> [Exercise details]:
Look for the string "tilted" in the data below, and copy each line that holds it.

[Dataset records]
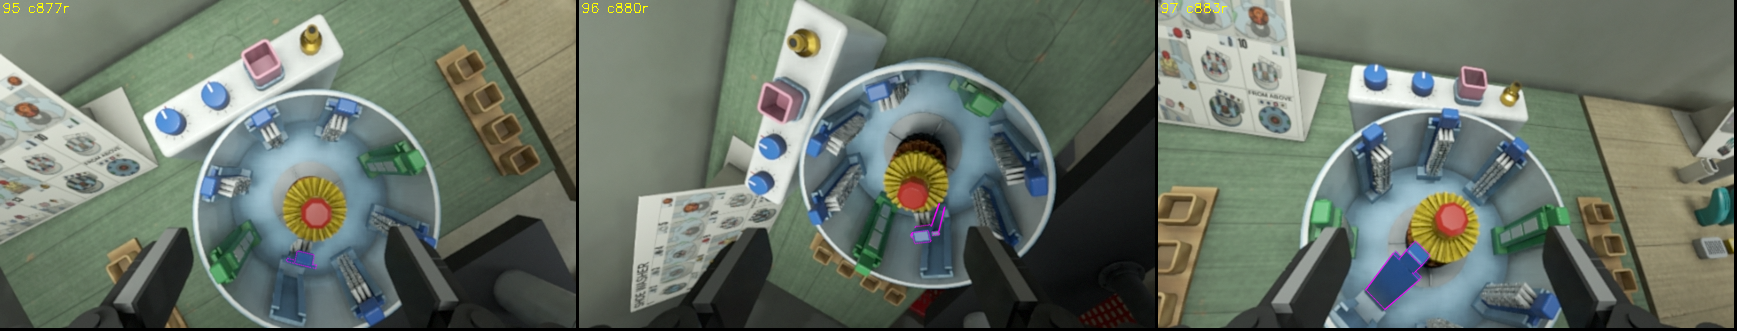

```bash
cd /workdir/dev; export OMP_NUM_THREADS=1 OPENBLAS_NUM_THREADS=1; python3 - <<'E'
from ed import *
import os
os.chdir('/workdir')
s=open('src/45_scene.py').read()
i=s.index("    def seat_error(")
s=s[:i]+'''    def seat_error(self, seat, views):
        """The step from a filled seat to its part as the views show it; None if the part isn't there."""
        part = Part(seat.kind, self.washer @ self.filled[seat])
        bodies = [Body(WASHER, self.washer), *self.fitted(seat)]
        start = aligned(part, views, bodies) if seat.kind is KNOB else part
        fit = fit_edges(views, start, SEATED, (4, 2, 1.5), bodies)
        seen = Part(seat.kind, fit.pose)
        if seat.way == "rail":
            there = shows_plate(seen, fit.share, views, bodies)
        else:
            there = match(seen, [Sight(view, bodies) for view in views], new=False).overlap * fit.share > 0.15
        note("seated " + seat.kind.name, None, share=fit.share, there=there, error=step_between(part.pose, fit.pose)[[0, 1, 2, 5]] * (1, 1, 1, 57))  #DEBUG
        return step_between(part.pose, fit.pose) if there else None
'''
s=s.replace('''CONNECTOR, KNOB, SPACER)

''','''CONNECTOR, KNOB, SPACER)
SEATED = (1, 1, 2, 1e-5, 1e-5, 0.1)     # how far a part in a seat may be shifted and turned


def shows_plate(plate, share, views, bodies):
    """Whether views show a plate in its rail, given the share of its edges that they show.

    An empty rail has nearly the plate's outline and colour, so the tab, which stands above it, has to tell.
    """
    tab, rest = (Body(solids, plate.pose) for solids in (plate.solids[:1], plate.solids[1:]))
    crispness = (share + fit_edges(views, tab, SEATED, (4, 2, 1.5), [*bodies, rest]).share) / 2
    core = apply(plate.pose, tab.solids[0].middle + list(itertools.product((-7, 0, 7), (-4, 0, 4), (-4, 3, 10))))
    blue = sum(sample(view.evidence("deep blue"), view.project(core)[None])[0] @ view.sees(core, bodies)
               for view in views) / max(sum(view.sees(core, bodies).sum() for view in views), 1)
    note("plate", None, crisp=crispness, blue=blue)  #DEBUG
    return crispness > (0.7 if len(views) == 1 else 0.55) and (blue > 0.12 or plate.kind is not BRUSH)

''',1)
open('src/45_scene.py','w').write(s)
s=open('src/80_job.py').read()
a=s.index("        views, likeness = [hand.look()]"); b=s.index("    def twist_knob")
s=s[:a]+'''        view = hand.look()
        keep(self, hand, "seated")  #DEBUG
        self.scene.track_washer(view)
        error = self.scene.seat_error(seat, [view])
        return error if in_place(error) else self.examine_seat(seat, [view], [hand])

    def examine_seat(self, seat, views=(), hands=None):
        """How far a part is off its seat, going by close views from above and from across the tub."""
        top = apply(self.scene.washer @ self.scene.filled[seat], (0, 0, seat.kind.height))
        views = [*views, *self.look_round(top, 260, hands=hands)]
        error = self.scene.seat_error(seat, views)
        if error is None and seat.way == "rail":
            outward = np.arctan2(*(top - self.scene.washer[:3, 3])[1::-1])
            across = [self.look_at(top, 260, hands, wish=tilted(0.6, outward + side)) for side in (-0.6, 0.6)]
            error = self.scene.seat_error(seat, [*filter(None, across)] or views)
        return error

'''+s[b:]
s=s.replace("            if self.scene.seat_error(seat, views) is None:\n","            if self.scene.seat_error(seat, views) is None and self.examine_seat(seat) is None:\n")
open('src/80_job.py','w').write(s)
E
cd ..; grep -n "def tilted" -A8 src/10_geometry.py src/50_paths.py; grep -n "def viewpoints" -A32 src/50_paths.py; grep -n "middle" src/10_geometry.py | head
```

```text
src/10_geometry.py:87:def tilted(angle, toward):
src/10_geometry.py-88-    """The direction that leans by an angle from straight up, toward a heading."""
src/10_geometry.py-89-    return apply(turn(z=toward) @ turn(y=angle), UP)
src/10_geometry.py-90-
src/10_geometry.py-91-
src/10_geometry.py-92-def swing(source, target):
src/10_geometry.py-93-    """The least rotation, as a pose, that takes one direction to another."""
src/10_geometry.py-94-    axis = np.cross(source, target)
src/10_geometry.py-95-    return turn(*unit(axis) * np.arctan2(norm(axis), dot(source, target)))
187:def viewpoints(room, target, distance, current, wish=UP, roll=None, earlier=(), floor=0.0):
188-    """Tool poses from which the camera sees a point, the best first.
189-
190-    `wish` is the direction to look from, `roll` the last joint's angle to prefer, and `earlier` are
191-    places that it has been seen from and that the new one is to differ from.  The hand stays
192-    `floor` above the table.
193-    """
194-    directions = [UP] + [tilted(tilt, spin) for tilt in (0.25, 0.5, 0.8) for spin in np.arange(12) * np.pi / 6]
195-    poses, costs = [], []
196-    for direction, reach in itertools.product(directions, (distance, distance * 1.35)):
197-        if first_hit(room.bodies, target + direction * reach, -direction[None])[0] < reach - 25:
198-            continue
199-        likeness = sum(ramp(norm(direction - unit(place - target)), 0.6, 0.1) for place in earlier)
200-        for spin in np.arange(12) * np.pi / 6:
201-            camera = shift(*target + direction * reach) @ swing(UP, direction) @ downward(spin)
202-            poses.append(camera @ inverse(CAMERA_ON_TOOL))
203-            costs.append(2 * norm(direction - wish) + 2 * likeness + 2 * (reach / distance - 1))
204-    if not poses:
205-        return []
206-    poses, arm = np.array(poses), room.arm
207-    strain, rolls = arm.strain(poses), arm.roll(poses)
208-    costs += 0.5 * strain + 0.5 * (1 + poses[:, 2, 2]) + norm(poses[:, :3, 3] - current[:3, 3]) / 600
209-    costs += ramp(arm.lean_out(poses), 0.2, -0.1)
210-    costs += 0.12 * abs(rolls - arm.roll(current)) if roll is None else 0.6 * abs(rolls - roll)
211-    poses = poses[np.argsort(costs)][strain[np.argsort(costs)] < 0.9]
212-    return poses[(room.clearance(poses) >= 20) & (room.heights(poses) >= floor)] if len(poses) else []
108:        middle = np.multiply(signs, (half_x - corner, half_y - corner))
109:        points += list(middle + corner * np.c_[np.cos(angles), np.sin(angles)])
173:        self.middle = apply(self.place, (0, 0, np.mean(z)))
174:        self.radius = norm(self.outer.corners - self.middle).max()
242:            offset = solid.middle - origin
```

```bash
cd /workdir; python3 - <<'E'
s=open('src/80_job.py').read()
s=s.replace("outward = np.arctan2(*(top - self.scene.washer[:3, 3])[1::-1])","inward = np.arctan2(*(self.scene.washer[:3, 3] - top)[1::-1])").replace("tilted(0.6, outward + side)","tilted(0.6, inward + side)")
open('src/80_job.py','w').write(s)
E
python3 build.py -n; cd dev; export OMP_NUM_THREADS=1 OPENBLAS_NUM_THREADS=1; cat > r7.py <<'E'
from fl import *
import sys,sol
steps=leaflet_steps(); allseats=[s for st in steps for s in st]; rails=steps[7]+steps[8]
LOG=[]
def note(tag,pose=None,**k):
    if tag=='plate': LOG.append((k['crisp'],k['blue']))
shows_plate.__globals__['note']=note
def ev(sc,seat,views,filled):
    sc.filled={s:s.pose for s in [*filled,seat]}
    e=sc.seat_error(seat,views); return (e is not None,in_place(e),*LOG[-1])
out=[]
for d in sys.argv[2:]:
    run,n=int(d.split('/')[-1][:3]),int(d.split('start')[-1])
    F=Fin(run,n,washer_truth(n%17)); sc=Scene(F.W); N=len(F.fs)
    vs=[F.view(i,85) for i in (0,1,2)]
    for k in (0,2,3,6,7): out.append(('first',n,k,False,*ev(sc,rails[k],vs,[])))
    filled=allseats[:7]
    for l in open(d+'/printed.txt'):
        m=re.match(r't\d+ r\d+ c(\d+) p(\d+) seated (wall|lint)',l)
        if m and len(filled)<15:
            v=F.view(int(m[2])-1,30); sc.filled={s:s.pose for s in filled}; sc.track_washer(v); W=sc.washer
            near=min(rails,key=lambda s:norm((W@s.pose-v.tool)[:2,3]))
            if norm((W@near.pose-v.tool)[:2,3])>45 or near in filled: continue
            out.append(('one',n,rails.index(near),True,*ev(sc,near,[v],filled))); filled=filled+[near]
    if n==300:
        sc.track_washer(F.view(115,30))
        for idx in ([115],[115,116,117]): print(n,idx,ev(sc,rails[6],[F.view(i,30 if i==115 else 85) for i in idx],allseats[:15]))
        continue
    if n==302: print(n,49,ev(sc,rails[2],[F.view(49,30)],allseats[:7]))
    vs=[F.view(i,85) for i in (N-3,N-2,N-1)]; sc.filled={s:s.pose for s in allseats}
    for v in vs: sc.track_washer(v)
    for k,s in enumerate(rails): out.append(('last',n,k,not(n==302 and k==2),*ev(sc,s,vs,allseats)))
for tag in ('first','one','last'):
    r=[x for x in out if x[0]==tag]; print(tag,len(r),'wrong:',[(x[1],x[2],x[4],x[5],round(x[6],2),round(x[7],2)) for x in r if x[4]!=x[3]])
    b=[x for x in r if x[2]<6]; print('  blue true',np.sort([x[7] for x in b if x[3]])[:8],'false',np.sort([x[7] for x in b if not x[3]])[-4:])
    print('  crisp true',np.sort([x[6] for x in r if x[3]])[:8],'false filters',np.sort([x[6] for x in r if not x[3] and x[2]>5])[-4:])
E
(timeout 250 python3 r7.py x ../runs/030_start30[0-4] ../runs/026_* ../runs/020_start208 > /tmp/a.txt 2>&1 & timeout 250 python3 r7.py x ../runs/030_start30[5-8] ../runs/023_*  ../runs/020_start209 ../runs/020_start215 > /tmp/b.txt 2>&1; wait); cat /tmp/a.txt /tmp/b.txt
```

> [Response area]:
            across = [self.look_at(top, 260, hands, wish=tilted(0.6, outward + side)) for side in (-0.6, 0.6)]
cd ..; grep -n "def tilted" -A8 src/10_geometry.py src/50_paths.py; grep -n "def viewpoints" -A32 src/50_paths.py; grep -n "middle" src/10_geometry.py | head
src/10_geometry.py:87:def tilted(angle, toward):
194-    directions = [UP] + [tilted(tilt, spin) for tilt in (0.25, 0.5, 0.8) for spin in np.arange(12) * np.pi / 6]
s=s.replace("outward = np.arctan2(*(top - self.scene.washer[:3, 3])[1::-1])","inward = np.arctan2(*(self.scene.washer[:3, 3] - top)[1::-1])").replace("tilted(0.6, outward + side)","tilted(0.6, inward + side)")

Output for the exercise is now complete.